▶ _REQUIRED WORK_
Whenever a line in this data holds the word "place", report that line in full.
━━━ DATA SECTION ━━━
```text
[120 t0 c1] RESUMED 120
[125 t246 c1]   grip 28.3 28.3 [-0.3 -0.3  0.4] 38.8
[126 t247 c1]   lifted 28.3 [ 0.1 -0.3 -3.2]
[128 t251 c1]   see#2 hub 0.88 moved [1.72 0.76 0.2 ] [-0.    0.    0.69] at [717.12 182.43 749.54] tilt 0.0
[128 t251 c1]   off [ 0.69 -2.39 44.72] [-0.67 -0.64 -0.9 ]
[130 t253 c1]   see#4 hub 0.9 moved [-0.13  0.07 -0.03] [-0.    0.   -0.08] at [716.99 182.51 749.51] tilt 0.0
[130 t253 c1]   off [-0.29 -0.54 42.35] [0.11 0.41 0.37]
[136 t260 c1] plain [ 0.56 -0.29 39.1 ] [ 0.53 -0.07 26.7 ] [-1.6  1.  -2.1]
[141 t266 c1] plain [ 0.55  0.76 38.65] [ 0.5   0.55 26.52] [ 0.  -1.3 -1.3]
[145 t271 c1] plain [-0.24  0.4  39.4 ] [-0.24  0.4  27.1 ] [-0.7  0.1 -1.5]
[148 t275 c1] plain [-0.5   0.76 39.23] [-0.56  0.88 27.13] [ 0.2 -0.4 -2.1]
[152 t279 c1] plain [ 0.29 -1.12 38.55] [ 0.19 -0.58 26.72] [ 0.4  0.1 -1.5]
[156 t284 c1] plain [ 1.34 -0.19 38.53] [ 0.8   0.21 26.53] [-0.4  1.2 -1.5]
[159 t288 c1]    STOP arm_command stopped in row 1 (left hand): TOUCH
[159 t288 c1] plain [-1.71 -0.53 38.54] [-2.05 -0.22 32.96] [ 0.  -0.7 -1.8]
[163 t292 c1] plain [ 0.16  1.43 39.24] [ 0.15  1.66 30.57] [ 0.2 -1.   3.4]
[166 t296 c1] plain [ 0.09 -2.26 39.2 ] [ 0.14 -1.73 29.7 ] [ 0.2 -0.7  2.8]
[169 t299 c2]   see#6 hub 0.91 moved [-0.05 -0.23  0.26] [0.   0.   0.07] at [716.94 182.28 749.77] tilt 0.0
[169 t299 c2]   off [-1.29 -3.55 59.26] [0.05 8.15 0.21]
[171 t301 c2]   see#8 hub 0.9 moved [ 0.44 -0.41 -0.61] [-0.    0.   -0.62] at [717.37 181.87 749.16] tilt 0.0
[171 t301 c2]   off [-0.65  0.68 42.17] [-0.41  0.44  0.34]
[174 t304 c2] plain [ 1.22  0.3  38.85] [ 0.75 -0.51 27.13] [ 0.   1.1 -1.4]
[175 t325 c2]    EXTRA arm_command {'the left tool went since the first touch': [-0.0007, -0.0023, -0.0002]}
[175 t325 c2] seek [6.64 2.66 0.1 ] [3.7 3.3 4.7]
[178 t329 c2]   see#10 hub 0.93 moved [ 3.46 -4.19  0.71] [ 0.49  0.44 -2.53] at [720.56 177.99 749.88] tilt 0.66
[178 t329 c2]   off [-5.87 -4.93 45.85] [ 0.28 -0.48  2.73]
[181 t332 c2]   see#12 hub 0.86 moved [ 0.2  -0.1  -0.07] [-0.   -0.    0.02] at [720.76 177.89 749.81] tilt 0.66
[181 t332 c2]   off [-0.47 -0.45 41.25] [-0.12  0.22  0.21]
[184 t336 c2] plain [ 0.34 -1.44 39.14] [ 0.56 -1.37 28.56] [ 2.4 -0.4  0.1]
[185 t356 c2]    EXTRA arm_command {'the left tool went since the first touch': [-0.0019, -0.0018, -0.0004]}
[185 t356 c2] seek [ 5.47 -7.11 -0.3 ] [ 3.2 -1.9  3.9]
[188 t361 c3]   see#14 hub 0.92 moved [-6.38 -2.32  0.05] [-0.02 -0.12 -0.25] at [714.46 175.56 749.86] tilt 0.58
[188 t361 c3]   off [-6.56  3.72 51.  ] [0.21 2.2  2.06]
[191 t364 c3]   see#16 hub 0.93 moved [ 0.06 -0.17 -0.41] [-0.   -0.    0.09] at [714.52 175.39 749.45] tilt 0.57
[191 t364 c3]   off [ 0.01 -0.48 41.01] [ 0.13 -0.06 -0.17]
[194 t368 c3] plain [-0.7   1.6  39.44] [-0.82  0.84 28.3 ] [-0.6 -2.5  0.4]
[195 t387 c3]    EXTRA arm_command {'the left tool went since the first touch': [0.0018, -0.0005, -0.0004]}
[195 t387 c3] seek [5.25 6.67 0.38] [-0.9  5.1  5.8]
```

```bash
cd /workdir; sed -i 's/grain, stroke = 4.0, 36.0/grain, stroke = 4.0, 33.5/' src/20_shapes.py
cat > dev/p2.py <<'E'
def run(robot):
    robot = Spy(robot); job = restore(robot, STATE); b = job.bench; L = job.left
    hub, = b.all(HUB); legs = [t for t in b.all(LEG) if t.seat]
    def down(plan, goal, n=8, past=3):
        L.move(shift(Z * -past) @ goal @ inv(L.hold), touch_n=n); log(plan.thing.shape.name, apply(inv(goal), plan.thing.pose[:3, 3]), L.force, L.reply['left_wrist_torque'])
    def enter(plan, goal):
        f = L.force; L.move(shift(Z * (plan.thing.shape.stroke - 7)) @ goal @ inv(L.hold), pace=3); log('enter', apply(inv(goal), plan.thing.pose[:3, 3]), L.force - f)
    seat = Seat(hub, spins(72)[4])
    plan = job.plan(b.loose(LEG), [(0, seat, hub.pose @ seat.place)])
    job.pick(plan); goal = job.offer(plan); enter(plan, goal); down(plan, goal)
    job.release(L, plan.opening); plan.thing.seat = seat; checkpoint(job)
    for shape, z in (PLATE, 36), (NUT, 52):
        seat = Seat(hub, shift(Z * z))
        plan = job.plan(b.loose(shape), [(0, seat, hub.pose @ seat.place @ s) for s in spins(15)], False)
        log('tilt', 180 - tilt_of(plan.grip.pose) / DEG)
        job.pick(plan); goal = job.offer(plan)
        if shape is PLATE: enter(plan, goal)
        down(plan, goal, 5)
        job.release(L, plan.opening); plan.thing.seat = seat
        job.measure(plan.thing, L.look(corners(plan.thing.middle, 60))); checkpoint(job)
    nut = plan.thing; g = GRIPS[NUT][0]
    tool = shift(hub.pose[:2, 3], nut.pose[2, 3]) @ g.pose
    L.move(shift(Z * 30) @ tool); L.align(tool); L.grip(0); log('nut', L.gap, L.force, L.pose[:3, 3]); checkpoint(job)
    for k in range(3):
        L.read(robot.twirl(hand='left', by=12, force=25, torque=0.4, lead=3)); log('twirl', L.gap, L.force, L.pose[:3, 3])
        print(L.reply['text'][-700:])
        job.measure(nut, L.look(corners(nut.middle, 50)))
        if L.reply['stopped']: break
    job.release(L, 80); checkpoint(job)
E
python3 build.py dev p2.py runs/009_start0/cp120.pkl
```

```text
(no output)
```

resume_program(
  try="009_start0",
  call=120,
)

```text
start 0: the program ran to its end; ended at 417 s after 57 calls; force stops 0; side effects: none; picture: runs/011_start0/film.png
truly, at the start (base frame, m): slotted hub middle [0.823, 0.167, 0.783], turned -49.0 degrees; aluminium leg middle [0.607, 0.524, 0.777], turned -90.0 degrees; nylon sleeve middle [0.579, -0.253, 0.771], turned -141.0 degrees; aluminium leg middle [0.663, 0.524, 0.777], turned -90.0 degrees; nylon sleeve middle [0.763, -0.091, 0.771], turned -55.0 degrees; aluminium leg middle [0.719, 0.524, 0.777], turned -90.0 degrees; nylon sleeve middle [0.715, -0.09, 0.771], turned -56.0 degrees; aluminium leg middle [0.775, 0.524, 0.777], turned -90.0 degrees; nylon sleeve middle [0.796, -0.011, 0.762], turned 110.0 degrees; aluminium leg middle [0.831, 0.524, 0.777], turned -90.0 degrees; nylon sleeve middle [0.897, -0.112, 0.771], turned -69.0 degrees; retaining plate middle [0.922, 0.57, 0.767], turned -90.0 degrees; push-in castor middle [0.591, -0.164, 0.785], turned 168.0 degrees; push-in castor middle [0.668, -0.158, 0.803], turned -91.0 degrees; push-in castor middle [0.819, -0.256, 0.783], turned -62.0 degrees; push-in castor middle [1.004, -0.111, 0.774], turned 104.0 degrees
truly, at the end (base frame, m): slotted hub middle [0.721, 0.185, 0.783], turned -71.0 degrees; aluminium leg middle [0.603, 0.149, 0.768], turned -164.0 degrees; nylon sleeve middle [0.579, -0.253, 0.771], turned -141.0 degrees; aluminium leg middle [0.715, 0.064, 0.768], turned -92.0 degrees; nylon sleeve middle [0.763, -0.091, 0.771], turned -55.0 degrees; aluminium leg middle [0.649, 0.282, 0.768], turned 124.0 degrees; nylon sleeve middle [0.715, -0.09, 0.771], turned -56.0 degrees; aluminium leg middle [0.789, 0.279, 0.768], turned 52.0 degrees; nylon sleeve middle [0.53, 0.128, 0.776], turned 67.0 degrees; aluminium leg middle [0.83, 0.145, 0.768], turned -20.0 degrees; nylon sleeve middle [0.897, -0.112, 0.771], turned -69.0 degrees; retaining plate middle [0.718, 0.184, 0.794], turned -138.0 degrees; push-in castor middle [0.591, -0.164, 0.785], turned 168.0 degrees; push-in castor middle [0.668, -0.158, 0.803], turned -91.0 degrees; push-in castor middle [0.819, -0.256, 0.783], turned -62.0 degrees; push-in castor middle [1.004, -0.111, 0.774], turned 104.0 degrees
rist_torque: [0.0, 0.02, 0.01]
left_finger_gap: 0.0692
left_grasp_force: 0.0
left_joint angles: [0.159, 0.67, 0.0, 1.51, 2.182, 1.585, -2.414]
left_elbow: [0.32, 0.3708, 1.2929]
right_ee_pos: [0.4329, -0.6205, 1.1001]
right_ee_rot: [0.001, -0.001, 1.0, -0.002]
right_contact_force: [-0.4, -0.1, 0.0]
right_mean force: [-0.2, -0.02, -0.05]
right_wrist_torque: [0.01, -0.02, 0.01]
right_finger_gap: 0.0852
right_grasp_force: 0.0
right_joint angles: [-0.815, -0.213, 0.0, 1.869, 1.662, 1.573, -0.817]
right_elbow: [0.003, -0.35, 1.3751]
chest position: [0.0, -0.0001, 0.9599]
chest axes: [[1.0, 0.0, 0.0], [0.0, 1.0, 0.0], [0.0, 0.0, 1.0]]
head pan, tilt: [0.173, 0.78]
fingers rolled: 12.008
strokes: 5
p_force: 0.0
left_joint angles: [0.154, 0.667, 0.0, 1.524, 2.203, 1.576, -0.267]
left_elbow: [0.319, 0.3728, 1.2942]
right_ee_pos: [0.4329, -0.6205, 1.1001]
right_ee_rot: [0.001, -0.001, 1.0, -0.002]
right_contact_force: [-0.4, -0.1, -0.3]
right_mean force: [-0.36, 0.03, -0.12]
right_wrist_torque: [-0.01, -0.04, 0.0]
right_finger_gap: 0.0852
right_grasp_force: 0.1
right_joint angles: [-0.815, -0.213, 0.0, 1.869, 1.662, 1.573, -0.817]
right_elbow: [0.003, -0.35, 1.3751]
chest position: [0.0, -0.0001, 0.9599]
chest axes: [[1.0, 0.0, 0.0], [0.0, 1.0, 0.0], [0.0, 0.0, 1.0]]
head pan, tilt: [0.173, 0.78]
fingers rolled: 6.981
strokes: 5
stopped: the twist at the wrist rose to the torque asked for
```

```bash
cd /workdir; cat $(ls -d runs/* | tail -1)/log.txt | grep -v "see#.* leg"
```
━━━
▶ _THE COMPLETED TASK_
    plan = job.plan(b.loose(LEG), [(0, seat, hub.pose @ seat.place)])
        plan = job.plan(b.loose(shape), [(0, seat, hub.pose @ seat.place @ s) for s in spins(15)], False)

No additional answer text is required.